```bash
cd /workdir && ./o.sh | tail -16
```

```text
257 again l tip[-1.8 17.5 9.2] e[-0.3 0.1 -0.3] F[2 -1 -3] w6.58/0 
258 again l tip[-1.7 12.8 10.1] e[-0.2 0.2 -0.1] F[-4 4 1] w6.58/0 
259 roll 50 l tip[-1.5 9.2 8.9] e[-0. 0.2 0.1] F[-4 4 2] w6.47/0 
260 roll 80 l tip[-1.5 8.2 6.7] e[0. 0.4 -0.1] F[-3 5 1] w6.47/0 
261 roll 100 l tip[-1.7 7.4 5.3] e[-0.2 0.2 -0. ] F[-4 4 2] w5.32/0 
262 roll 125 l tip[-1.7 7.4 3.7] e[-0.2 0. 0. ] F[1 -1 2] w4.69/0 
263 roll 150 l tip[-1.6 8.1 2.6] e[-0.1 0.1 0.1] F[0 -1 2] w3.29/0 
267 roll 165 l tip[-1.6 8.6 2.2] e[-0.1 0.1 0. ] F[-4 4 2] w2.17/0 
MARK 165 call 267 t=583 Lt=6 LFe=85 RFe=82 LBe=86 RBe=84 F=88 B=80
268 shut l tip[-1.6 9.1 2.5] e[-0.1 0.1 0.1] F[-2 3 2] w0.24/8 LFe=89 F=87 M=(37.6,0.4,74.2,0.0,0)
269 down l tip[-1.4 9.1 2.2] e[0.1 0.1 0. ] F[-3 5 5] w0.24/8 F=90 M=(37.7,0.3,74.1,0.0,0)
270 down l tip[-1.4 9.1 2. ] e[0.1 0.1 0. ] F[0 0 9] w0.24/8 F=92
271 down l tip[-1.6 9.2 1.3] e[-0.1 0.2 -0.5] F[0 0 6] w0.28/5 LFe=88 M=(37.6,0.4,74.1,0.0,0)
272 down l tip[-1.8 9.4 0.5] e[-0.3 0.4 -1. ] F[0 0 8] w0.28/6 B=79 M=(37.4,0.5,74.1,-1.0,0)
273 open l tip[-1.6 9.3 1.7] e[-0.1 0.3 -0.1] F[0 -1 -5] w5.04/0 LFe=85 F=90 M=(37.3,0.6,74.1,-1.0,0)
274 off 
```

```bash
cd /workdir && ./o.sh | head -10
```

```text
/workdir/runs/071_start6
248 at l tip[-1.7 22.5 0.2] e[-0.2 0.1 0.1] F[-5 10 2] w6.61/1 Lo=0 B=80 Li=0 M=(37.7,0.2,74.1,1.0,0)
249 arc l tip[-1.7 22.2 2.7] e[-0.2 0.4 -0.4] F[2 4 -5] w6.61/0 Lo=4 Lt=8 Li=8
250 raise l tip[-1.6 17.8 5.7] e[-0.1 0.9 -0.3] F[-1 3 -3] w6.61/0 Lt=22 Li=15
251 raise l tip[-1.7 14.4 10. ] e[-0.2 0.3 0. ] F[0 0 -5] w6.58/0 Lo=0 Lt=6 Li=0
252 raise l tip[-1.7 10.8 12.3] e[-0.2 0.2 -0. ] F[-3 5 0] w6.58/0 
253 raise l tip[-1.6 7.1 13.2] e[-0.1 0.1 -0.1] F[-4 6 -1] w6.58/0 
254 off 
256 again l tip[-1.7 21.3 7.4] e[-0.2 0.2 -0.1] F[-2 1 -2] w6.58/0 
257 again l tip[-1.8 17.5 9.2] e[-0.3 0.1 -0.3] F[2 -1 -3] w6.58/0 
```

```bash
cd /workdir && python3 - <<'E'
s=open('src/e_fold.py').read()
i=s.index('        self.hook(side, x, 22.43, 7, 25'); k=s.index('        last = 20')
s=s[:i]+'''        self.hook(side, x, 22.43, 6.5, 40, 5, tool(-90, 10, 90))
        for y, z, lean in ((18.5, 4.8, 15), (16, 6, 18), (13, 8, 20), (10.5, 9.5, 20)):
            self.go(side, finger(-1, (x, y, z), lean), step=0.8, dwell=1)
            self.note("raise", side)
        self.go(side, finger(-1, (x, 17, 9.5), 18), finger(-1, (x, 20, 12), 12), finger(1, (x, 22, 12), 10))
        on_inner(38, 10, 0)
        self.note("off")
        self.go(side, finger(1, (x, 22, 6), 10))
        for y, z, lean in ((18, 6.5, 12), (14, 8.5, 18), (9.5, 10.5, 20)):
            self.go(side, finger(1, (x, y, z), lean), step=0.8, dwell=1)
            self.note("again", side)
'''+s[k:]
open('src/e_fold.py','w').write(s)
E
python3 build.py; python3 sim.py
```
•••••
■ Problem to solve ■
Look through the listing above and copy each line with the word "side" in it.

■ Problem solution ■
i=s.index('        self.hook(side, x, 22.43, 7, 25'); k=s.index('        last = 20')
s=s[:i]+'''        self.hook(side, x, 22.43, 6.5, 40, 5, tool(-90, 10, 90))
            self.go(side, finger(-1, (x, y, z), lean), step=0.8, dwell=1)
            self.note("raise", side)
        self.go(side, finger(-1, (x, 17, 9.5), 18), finger(-1, (x, 20, 12), 12), finger(1, (x, 22, 12), 10))
        self.go(side, finger(1, (x, 22, 6), 10))
            self.go(side, finger(1, (x, y, z), lean), step=0.8, dwell=1)
            self.note("again", side)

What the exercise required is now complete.